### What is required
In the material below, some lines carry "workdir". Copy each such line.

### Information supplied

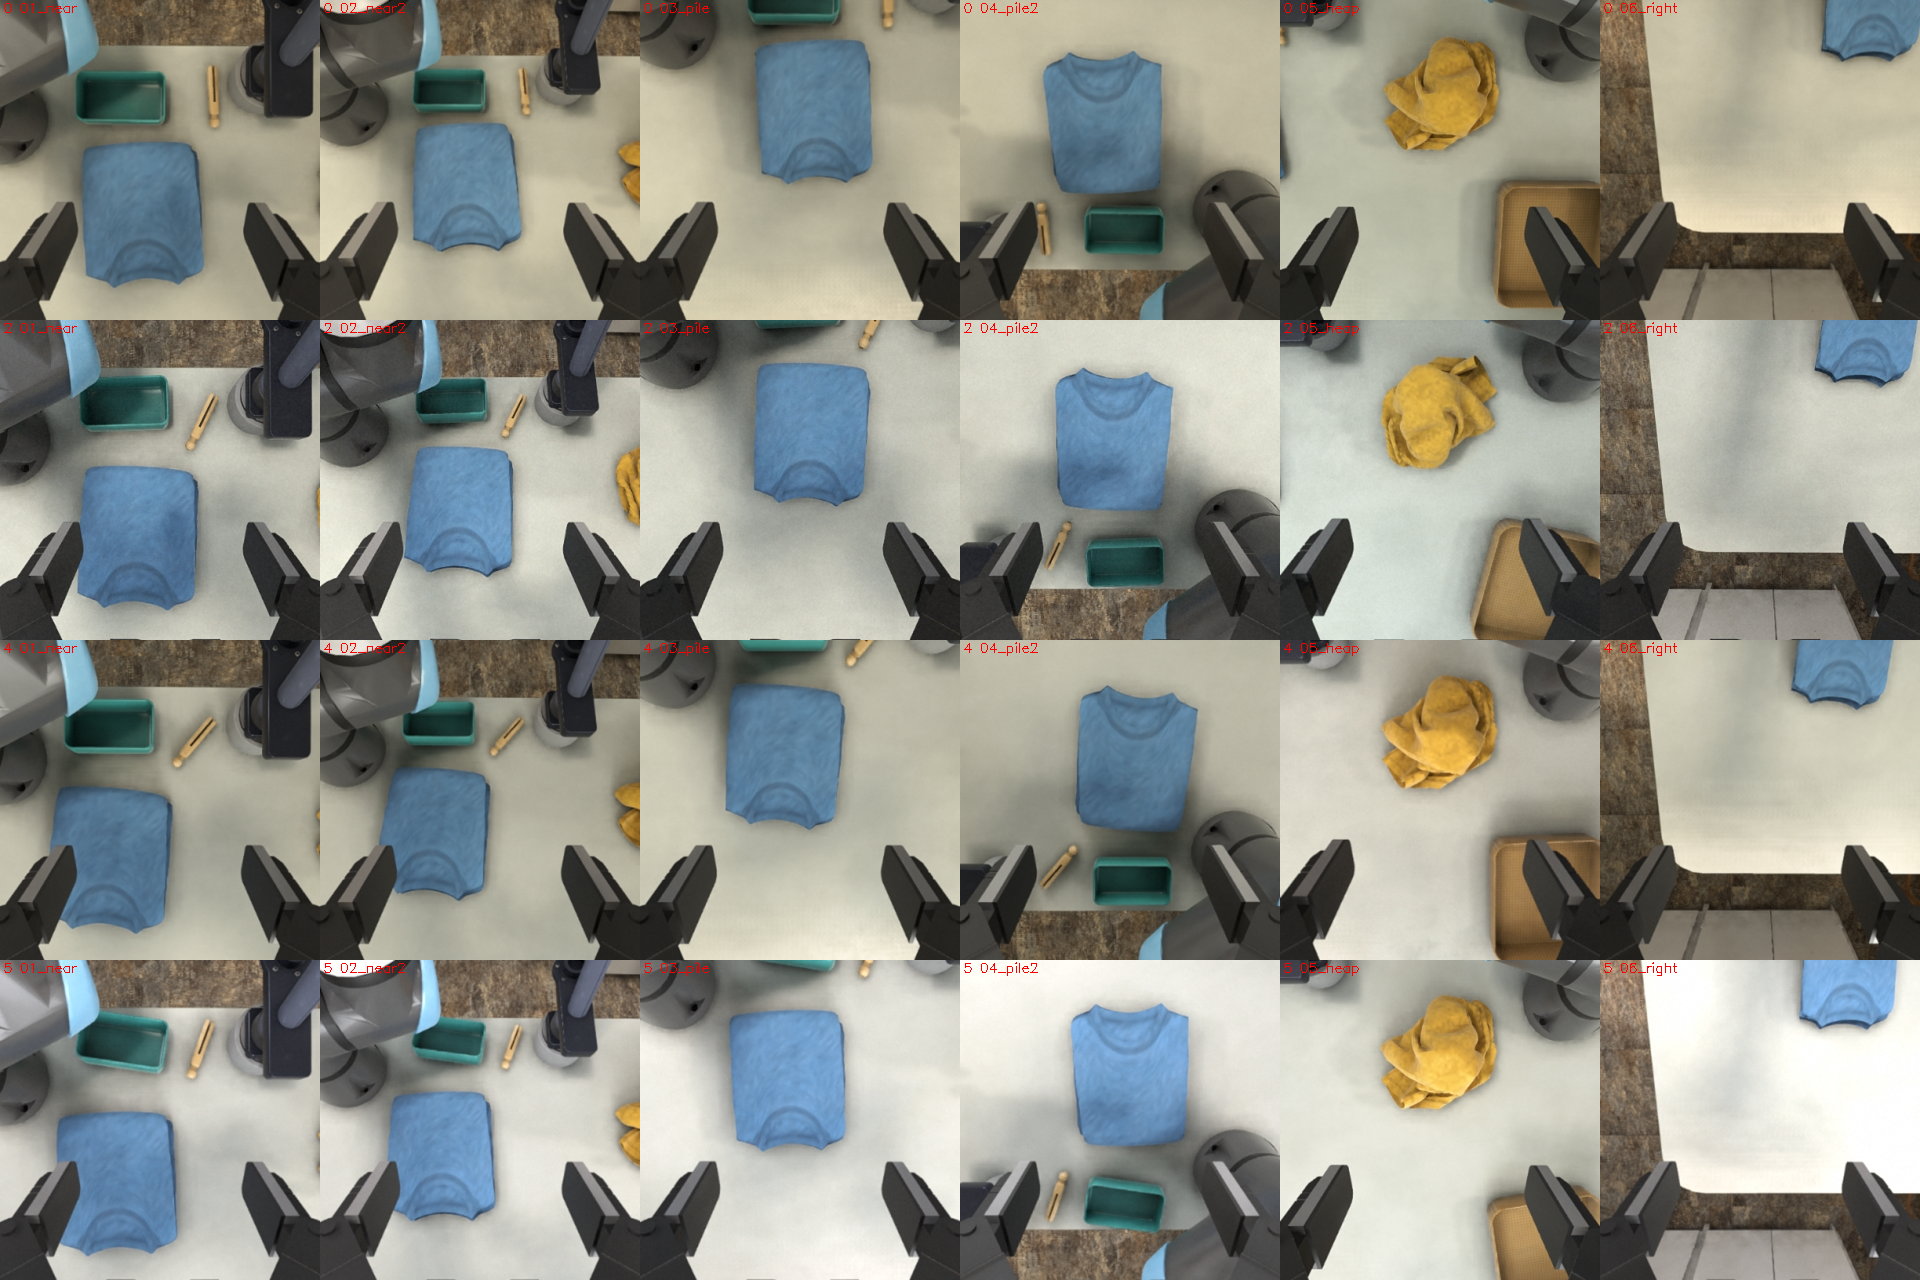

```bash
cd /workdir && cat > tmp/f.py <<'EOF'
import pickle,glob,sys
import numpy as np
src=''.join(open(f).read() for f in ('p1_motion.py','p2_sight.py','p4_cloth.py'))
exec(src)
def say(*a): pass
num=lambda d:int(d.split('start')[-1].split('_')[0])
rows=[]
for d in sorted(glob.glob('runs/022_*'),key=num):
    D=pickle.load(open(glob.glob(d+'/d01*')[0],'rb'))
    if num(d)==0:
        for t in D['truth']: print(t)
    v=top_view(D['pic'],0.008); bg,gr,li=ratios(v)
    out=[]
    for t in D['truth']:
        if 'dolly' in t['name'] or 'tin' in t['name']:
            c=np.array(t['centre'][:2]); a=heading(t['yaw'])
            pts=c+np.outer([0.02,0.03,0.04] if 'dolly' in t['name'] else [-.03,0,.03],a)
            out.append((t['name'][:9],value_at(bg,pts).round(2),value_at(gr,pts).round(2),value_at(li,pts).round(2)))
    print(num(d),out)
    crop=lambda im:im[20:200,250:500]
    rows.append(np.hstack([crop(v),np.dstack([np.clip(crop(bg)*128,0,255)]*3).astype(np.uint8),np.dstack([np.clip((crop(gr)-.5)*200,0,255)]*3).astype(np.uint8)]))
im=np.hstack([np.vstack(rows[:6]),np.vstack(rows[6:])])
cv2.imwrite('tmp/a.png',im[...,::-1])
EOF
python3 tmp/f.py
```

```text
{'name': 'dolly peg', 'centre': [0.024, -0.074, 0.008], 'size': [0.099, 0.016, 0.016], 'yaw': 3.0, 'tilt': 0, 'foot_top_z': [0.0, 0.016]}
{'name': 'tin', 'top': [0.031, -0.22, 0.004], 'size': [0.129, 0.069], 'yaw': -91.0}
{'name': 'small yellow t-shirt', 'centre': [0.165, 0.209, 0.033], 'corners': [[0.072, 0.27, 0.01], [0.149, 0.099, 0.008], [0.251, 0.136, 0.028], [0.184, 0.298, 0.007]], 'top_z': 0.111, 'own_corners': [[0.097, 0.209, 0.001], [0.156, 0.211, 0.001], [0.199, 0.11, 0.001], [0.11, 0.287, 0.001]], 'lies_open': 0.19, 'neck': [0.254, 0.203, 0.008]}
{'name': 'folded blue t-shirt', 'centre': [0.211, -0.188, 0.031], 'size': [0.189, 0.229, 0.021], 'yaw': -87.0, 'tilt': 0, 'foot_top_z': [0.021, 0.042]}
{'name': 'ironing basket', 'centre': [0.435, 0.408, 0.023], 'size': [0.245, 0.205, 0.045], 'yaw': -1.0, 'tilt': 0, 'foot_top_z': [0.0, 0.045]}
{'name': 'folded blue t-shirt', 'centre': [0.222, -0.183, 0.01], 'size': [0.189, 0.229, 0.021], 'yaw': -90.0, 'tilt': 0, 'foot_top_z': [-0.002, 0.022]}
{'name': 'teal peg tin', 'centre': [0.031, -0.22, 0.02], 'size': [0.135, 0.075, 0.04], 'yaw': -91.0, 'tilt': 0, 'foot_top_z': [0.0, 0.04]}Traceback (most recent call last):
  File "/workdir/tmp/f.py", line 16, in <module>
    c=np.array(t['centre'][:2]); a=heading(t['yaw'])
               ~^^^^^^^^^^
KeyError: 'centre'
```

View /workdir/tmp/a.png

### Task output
cd /workdir && cat > tmp/f.py <<'EOF'
  File "/workdir/tmp/f.py", line 16, in <module>
View /workdir/tmp/a.png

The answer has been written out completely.